Thursday, June 21, 2012

THE NIGHT COMES ON


THE NIGHT COMES ON

The night comes on like a bayonet in the eye of a baby. The mirror shatters. Shards of shining try to get their act together like small Balkan countries practicing their traditional viciousness. And yes, the world is dark, brutal, treacherous and you’re walking skinless through a field of nettles, your heart exposed like an igneous stone to the dead nun weeping in the acid rain. Buried alive in your own avalanche of judgment and delusion, do you hope to send down roots? Poor baby, you think I’m cruel, that when I tell you the diamond is mud, I’m trying to transplant you into some mythic crystal clarity you have not yet attained. Wrong where there is no wrong, because you’re there already. Isn’t it obvious your roots are in the sky; isn’t it perfectly clear that everything is perfectly clear. Don’t talk to me about confusion and chaos and the seven crossroads to nowhere that lie before you like a crippled starfish. I’ve pushed deathcarts in the morning through the back-alleys of Calcutta and evicted squatters from the satin slums of the cemetery. There is no sin or virtue in my seeing, no little coffin of concept waiting at the end of the boat-tour for a corpse.

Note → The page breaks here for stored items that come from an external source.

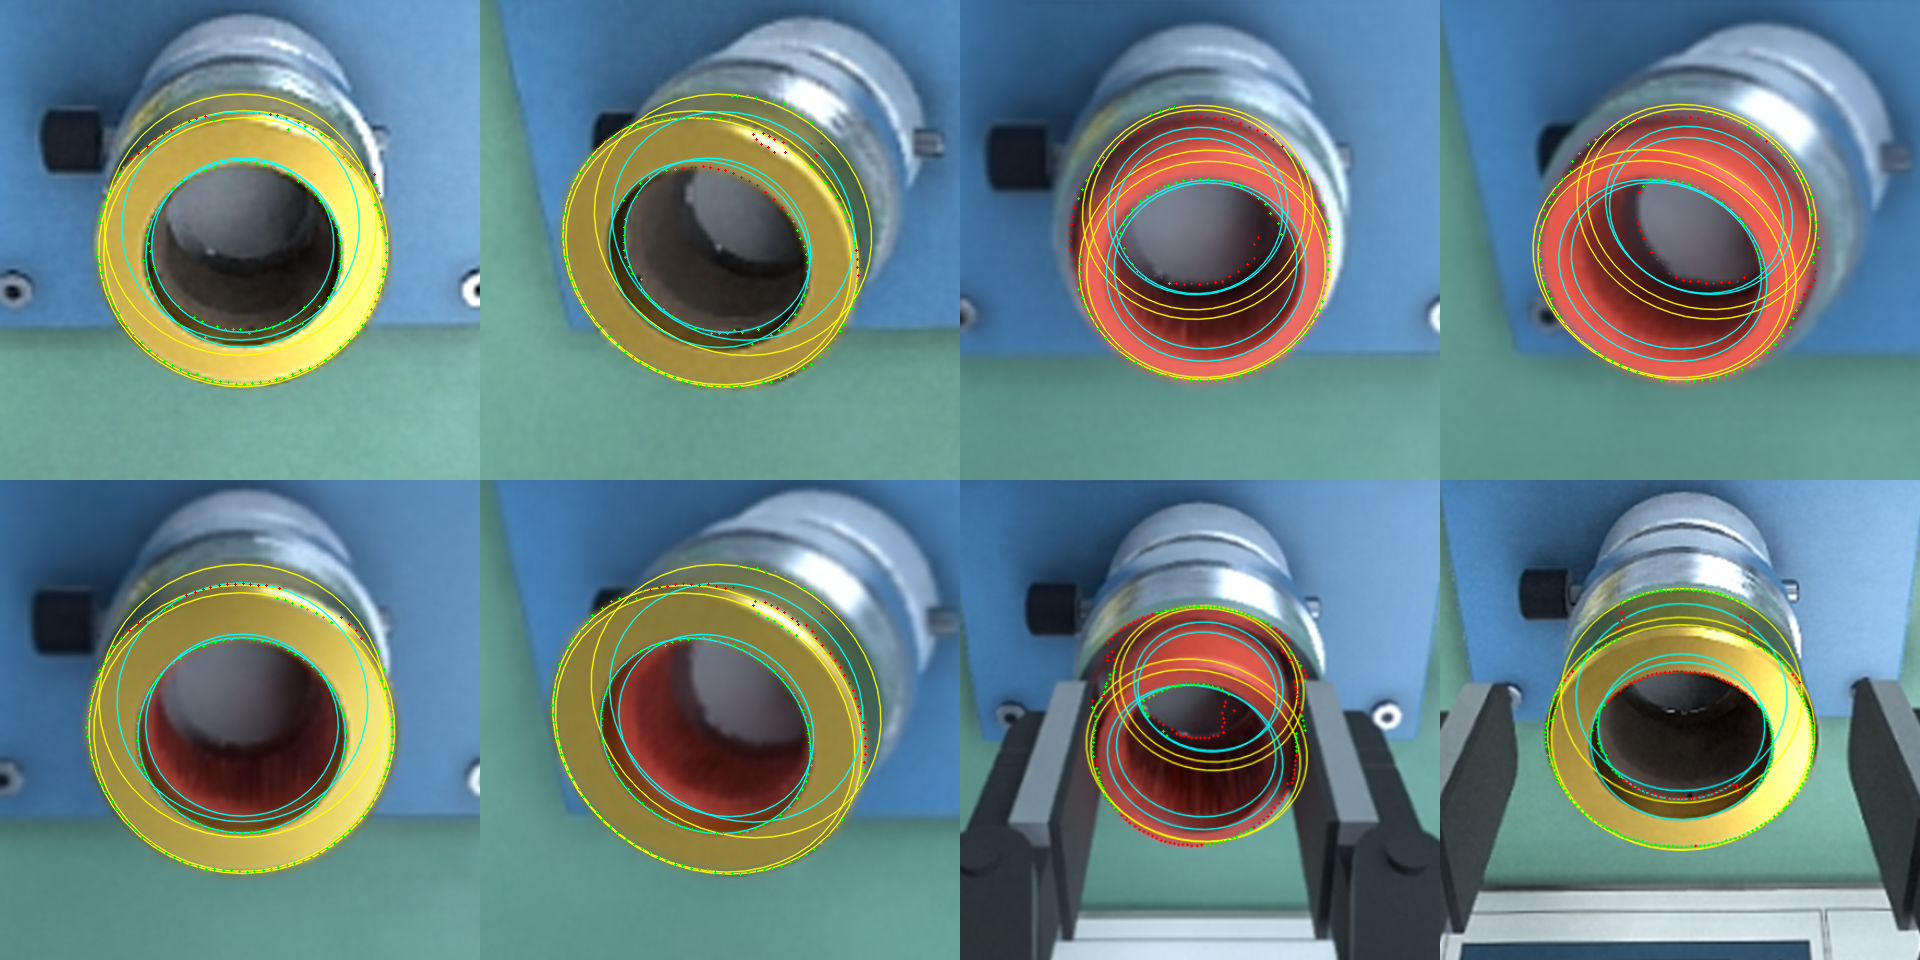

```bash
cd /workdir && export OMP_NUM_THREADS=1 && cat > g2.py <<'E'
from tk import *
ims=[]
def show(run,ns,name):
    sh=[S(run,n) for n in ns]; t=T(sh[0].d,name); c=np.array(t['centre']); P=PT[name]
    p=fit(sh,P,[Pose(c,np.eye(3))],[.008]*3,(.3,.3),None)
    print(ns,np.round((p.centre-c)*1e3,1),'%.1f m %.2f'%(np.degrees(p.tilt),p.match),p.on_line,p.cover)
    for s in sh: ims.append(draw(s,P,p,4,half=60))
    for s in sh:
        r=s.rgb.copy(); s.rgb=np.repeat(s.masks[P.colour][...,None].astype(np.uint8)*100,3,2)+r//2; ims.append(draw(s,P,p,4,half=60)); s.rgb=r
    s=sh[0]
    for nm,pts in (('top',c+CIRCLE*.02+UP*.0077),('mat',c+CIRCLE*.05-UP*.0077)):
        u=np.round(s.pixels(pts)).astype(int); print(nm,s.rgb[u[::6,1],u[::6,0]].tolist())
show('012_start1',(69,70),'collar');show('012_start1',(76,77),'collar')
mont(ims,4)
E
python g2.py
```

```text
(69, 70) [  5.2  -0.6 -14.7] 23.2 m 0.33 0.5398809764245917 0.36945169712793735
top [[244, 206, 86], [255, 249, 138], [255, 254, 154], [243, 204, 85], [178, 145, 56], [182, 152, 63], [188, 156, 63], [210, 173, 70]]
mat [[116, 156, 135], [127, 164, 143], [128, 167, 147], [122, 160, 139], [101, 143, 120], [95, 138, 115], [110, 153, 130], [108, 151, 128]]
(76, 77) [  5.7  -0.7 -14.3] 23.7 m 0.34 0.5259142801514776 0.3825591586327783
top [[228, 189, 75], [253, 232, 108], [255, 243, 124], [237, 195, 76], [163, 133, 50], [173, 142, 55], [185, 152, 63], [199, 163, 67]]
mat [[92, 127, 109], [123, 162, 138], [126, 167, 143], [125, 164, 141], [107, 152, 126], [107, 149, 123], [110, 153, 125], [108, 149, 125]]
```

You’re not innocent; you’re not corrupt. You drink the purple blood of night like everyone else and think it’s a secret. You love the criminal because you think it’s more sublime than intelligence, but you don’t see that you’re only a butterfly in the dragon’s mouth; you don’t understand that ritualizing heresy is not a bridge to the other side, not the crossing of any real taboo. Be absolutely certain, you’re the only firefly in this man’s dark vastness, but you’ve cranked your own ambivalence too long not to go through withdrawal into the deep assurance of the unseen light that wants to befriend you like a small green planet glowing with life. And screw the man who thinks he’s a guru when he says this; burn the mask he wears to his own funeral along with the rest of his tainted marrow. Why cavil?

If the thorns think they’re the crown of the rose, should the rose care, disposing of itself petal by petal, sky by sky, like the pages of an over-read book about the dangers of reading? Do you see? The wind shimmers like waves through the tall summer grass; and at night, the stars shine down on everyone alike, ignorant of their own burning legends. Deep within you, there is a hidden moon, a blind pearl, one of the lost ruby eyes of the phoenix who put himself out like a torch in the darkness of your holy waters. Why do you look outside yourself for the world you already are? Hate me if you must, but don’t curse the absence of someone who loves you outside of the net. If I’m cruel, if I’m mean, if I risk the obscenity of human lovelessness to love you; don’t ask me to forgive your hive of killer bees because it’s so painful to get near the honey. I’m not the Titanic and you’re not an ice-berg and the worst of tragedies are those that never happen. Live, if you can, beyond the billboards you call yourself; walk out into the fields of being beyond and see, truly see, what the rest of your life’s been doing while you posed like a freak in a circus tent for three grams a day. Or persist in your shadows like some third generation Nazi who can’t get it up enough to hate with any authority, but, likewise, is too fond of his designer straitjacket to love. What’s the point of using your head for a doorstop when you’re afraid to cross your own thresholds? Why lick the paper-plates for morsels of thought at a garabage-dump and call it a feast of sages? I might be stupid, I might be wrong, I might be the willing dupe of your most cherished delusion, but at least I can see you in a clear heart, your depth and beauty and agony, three flowers growing in a crevice of your well-wall. Haven’t the fish already learned to walk; the birds to swim. Don’t the stars drown, drunk, in you every night, and not one in the morning with a hangover? Go ahead, tattoo hell on your eyelids and pretend you’re awake to the world that’s hanging from the end of your nose. I love your tears when they fall; you’re a steep mountain in spring, the end of an ice-age, a fountain that’s learningto crawl.

But I’m not looking for your tears, and I’m almost as sorry as you that I am who I am under this gravestone in this six-storey cemetery of your fears. Do I die well or do I disappoint your witching wands when you come looking for me like a personalized parking space in the city of the dead? And don’t tell me you’re fragile, you’re young, you’re smudged across your own reflection like lipstick on a junkie’s bathroom mirror. I think too much of you to believe you. Here, here’s a new dagger, a clean knife, stronger metal and a more acute blade than any you’ve got in that soft copper arsenal of yours. I’ll even provide the forge and a blacksmith and the knowledge to fashion your own. Love isn’t love that doesn’t offer its artery to the beloved or complains when it’s being killed. O you who think the world is such a bad place, an ugly face, go ahead and try with your space-razor to separate the moonlight from the water. You want the flower and the fruit but you despise the root. You set fire to your own nerves like fuses and try to convince me it’s the work of mystic terrorists. Who knows; maybe you’re trying to overthrow yourself like a repressive regime and there’s no place in your politics for a firing squad still loyal to the wishes of a raving queen?